Last night's dramatic win against Mark Philippoussis, 6-2, 7-5, 6-7, 7-6, sent Henman through to the quarter-finals, where he will play Mario Ancic, a young man bursting to emulate his compatriot, Goran Ivanisevic.
But that is for another day, and we have time to catch our breath and marvel at the twists and turns of the fifth-seeded Henman's contest against the 11th-seeded Philippoussis.
The tall, powerful Australian with the booming serve that earned him the nickname "Scud'' went into the match having beaten Henman in four of their previous six matches. That included his five-set win against the British No 1 in the fourth round in 2000.
Henman gained revenge, but not without taking his supporters on another journey in an emotional mixer for three hours and seven minutes.
The crescendo that greeted his moment of triumph matched anything we have witnessed on any of the three "People's Sundays''.
"It's tough to make sense of it,'' Henman said immediately after it was over. "It was really intense out there. The quality of the play was so high all the time. I really had to stick in there. I had to keep fighting and stay strong mentally. I'm relieved to get through.''
Philippoussis, though bitterly disappointed, said: "Tim deserved to win. He definitely has the game to win it, but Ancic is a dangerous player.''
Events at the start of the match did not suggest that spectators would be leaving the grounds at twilight. In fact for two-and-a-half sets it seemed that Henman would wipe the court with Philippoussis, last year's beaten finalist.
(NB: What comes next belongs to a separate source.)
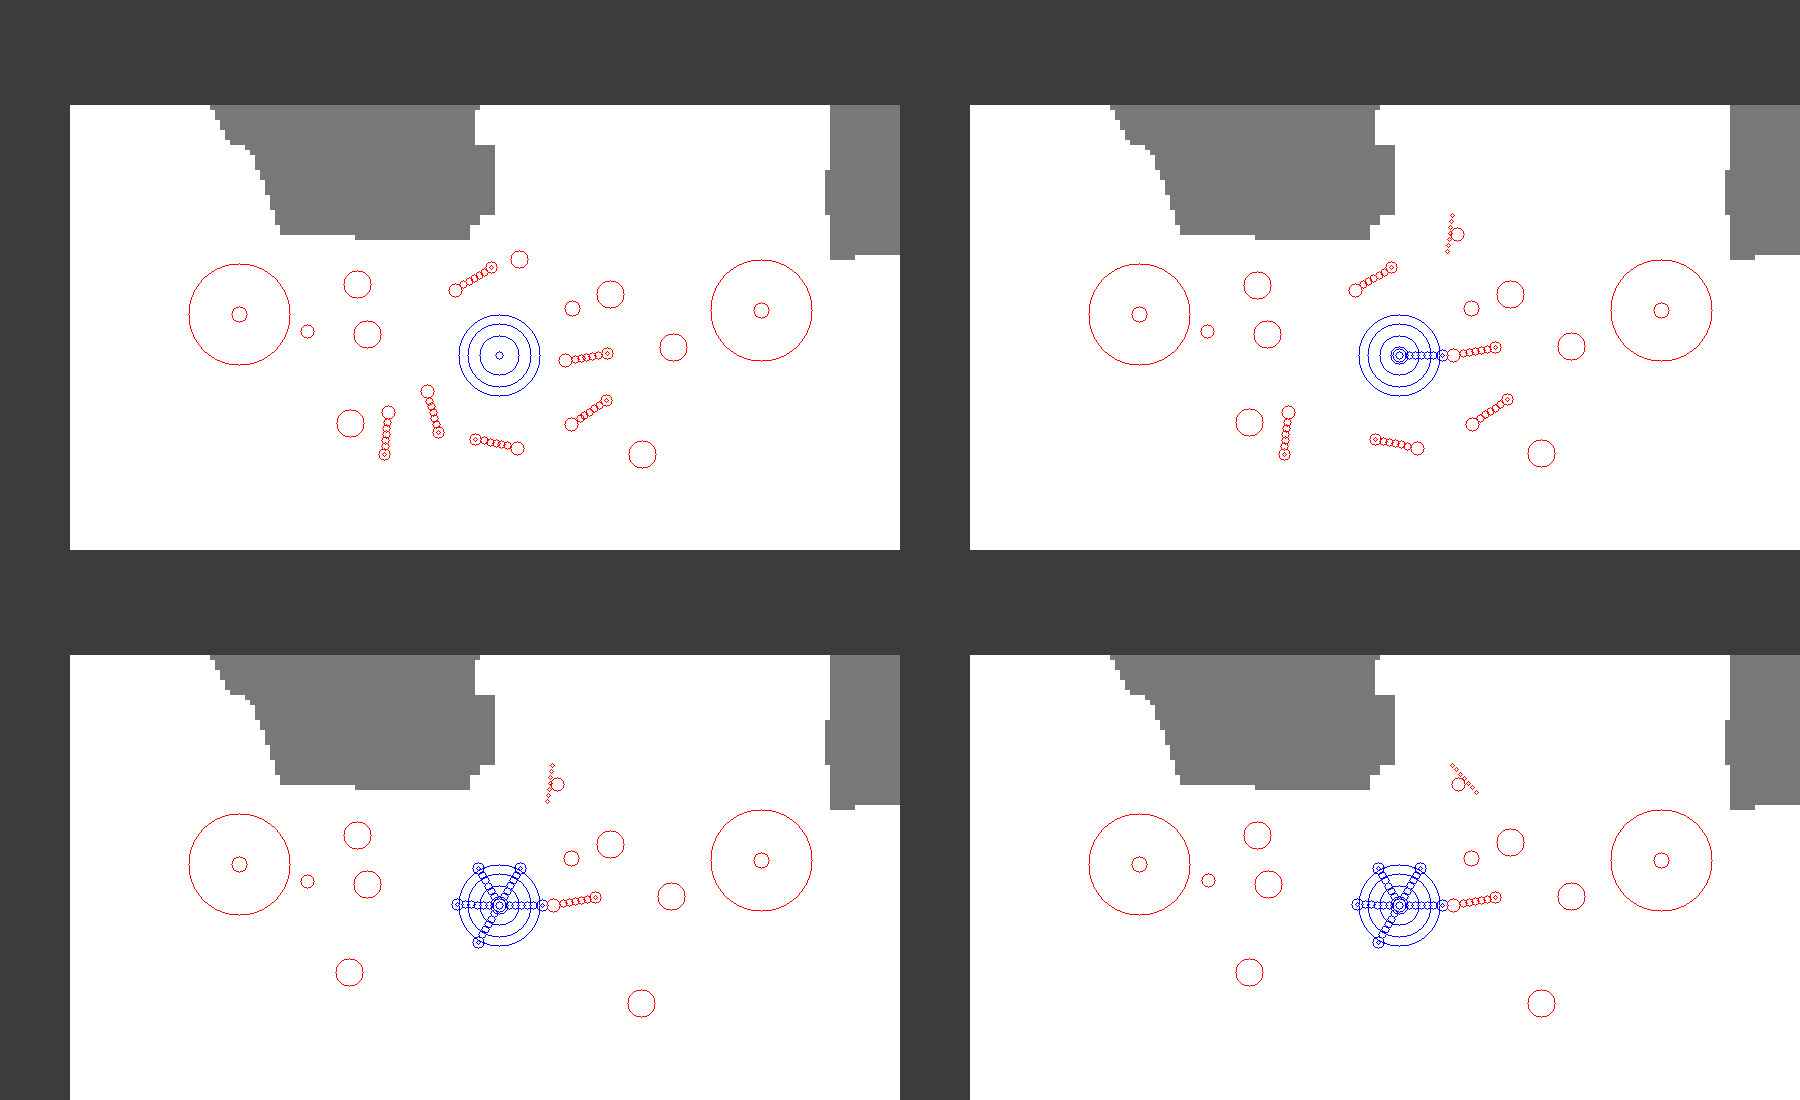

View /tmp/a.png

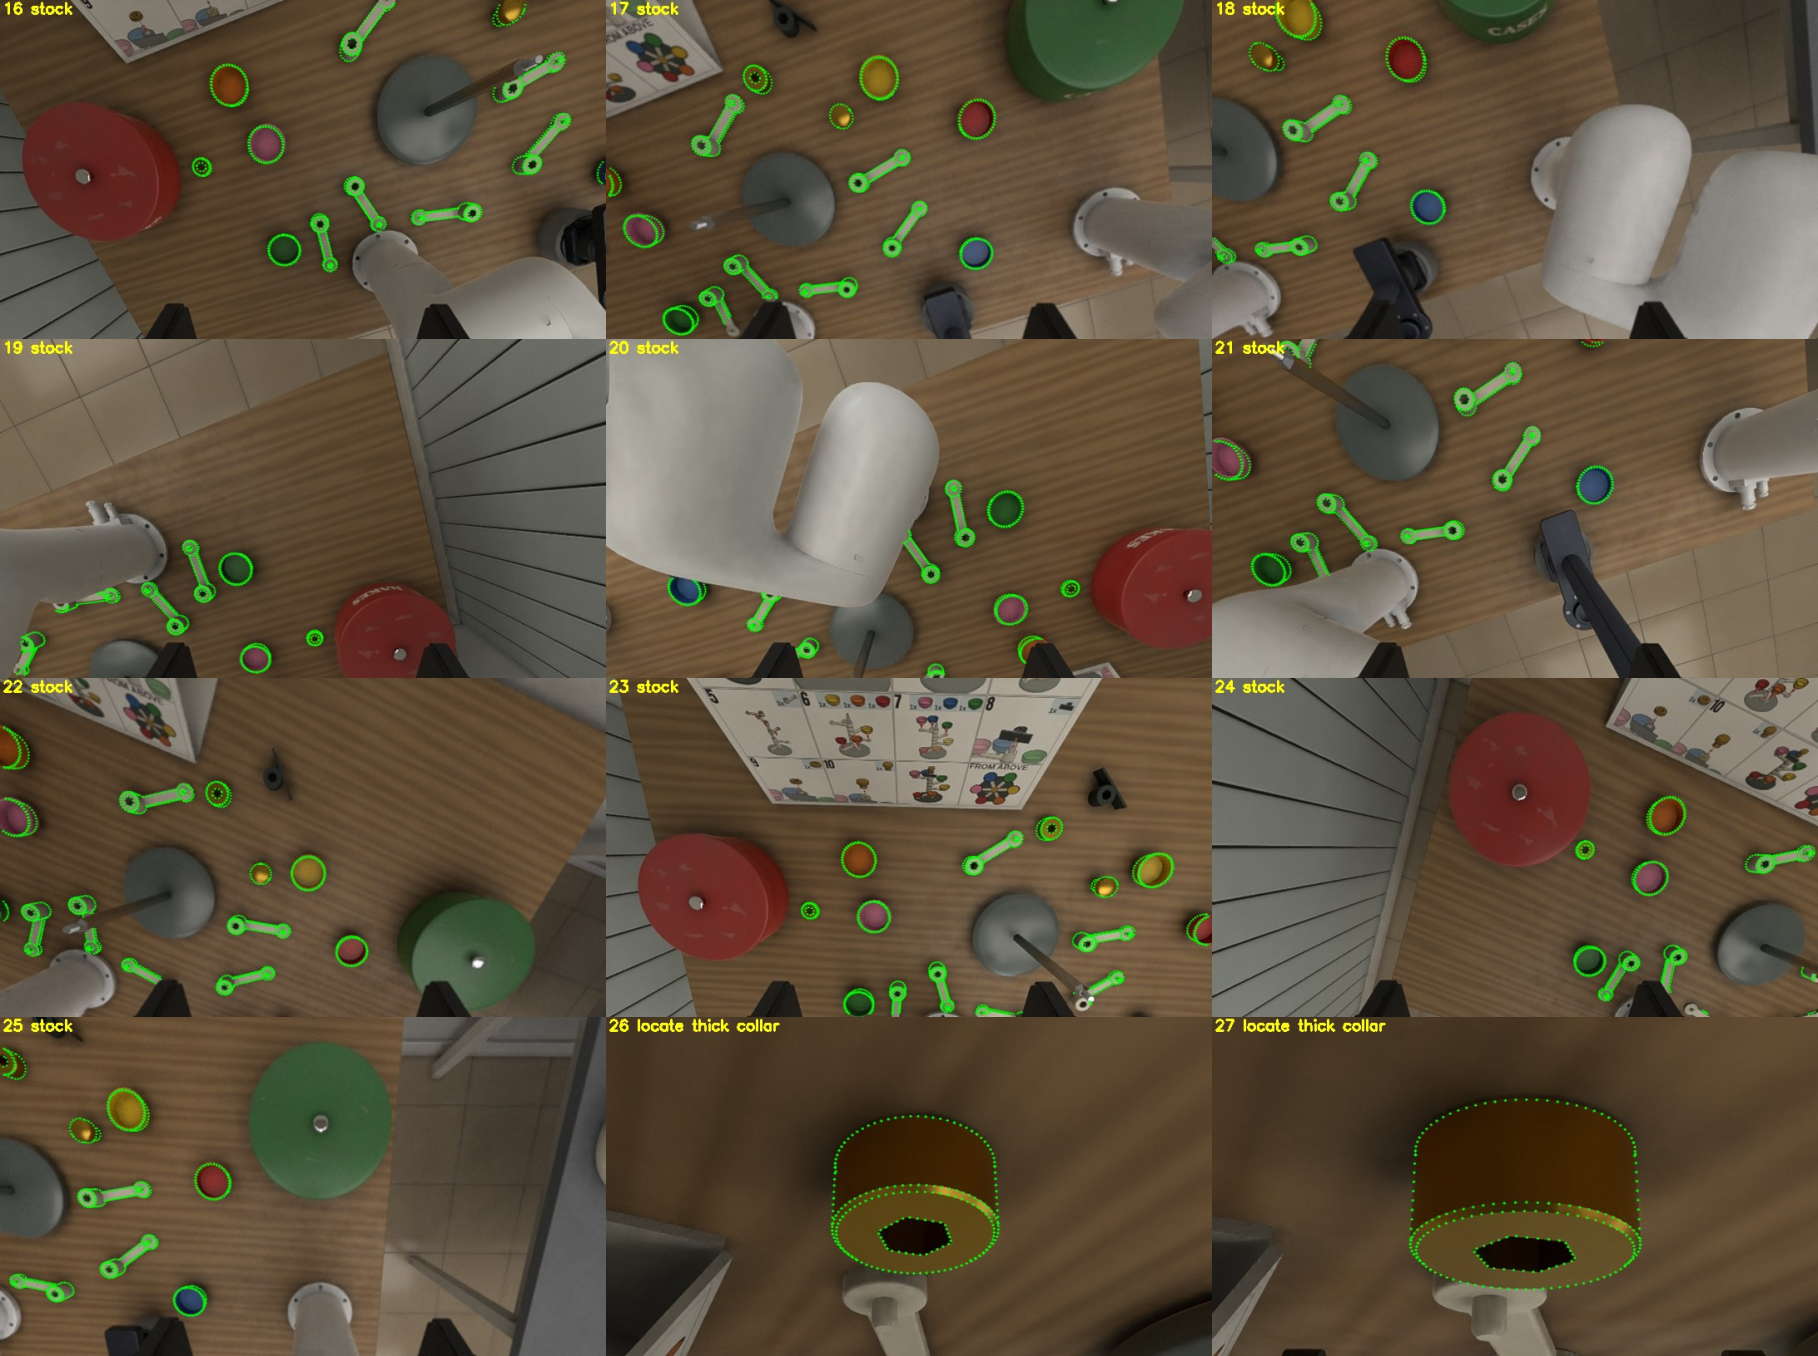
When Henman, two sets up, held to love for 2-2 in the third set the astonishing statistic was that he had dropped only seven points on his serve in the match. His domination of Philippoussis had been so complete that the Australian's serves, even those in the high 130mph range, were being treated with disdain by the confident Henman.
After three unconvincing displays en route to the last 16, Henman made the point that playing Philippoussis would be more straightforward Philippoussis would hit big serves and move in to volley, and Henman's job was either to pass him or make him volley enough to make errors.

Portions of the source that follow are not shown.